Motez Nourani

Personal information
- Date of birth: 11 January 2002 (age 24)
- Place of birth: Sousse, Tunisia
- Height: 1.78 m (5 ft 10 in)
- Position: Winger

Youth career
- ES Hammam Sousse
- Ittihad Al Shorta

Senior career*
- Years: Team / Apps / (Gls)
- 2023–2024: US Tataouine / 9 / (0)
- 2024–2025: Adana Demirspor / 7 / (0)
- 2025–2026: Nacional / 6 / (0)
- 2026: → CA Bizertin (loan) / 5 / (0)

= Motez Nourani =

Tunisian footballer

Motez Nourani (معتز نوراني, born 11 January 2002) is a Tunisian footballer who plays as a winger.

== Club career ==
Nourani is a product of the academy of the Tunisian club ES Hammam Sousse and Libyan club Ittihad Al Shorta.
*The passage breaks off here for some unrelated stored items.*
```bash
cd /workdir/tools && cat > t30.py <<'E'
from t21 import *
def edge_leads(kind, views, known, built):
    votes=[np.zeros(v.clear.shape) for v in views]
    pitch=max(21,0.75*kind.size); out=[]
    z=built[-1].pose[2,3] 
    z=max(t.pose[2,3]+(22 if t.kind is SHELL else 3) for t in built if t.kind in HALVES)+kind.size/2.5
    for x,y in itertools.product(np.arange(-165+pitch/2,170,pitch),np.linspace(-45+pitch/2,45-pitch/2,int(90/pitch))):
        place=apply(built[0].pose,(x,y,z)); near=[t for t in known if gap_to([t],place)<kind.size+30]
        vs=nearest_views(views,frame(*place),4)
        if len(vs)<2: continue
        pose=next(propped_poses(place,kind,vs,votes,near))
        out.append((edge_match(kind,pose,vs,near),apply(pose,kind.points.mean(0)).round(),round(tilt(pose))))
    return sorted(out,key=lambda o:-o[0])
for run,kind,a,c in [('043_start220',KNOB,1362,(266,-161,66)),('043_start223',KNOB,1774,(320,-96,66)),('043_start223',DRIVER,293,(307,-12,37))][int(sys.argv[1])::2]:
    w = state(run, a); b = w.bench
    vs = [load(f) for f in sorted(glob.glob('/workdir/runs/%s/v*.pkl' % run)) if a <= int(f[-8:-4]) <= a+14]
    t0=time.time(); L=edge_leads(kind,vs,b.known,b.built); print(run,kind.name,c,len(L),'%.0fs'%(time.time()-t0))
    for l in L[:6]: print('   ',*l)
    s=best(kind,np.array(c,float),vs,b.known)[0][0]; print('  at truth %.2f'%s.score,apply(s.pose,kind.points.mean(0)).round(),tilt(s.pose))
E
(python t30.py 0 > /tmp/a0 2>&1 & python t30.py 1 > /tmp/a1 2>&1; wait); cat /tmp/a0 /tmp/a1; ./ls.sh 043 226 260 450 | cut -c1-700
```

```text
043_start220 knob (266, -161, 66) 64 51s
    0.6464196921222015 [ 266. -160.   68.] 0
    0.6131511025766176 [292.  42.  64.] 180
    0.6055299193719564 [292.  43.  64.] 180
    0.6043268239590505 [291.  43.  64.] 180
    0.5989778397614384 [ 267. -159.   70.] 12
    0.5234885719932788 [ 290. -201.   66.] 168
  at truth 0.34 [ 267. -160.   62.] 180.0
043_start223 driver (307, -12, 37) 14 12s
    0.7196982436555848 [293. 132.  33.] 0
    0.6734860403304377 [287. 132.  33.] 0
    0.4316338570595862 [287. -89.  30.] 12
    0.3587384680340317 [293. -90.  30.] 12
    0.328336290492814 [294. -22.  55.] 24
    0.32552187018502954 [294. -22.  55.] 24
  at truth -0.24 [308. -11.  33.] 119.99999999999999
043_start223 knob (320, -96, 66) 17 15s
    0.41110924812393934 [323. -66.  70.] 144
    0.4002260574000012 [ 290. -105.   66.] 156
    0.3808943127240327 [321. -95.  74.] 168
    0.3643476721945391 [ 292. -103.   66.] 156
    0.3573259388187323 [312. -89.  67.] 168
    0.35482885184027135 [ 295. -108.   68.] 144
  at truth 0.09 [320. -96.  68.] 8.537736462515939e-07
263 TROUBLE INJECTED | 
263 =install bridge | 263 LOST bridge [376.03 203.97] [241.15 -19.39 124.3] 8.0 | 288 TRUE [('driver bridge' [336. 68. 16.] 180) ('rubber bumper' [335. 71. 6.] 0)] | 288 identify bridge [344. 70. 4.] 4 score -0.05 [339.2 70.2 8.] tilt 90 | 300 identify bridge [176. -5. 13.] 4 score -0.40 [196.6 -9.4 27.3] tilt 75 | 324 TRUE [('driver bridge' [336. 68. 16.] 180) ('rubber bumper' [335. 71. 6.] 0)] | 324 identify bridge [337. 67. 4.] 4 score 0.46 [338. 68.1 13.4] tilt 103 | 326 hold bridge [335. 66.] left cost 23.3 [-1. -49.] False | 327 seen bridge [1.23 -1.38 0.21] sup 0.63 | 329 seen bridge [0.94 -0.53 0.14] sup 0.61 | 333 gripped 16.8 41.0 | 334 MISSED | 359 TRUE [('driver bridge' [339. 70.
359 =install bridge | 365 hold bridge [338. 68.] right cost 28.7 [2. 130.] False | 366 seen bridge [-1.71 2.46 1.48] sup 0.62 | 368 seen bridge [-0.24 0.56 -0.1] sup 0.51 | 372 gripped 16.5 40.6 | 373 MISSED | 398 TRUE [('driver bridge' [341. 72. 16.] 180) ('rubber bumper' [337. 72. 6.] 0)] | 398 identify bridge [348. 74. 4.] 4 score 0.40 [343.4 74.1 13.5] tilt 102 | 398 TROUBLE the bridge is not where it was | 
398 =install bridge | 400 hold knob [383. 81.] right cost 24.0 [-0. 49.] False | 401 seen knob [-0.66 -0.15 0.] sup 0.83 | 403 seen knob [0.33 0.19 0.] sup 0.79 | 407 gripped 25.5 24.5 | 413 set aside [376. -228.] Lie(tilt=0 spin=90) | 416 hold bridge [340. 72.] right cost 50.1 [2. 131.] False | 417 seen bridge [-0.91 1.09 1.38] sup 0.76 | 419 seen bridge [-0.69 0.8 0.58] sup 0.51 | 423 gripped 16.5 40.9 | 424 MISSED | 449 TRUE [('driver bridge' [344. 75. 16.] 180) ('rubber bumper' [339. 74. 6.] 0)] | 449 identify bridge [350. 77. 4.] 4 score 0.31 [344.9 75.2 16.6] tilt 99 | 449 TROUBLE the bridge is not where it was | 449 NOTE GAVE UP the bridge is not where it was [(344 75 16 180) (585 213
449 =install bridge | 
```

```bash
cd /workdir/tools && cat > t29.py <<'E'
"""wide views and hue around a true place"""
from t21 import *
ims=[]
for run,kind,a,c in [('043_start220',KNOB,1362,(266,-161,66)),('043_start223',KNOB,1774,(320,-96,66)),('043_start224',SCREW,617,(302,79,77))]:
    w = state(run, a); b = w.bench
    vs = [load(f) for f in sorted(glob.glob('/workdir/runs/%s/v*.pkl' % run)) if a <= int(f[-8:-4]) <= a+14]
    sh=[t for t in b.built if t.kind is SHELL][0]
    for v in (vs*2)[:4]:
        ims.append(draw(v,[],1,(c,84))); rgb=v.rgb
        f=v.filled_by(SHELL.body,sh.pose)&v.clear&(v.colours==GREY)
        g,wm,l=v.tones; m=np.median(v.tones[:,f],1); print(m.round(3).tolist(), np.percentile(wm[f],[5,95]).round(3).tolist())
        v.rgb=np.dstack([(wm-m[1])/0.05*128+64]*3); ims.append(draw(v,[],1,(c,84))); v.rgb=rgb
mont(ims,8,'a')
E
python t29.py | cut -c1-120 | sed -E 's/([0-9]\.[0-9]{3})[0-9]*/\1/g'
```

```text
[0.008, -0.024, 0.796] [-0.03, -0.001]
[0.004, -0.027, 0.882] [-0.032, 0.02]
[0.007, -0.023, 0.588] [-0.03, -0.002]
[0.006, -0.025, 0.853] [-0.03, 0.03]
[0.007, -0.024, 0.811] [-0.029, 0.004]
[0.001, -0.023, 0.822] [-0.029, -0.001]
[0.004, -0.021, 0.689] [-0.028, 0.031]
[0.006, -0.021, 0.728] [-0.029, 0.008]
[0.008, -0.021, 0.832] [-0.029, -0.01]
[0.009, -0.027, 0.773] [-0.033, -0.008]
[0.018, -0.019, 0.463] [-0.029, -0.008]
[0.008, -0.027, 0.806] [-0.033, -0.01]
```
He joined Ittihad Tataouine in the Tunisian Ligue Professionnelle 1. On 15 January 2024, he transferred to the Süper Lig club Adana Demirspor. His move to Adana Demirspor was the subject of financial dispute between the two clubs.

On 2 July 2025, Nourani transferred to Primeira Liga club Nacional on a contract until 2028. On 2 February 2026, he joined CA Bizertin on loan for the second half of the 2025–26 season. On 2 September 2026, his contract with Nacional was mutually terminated.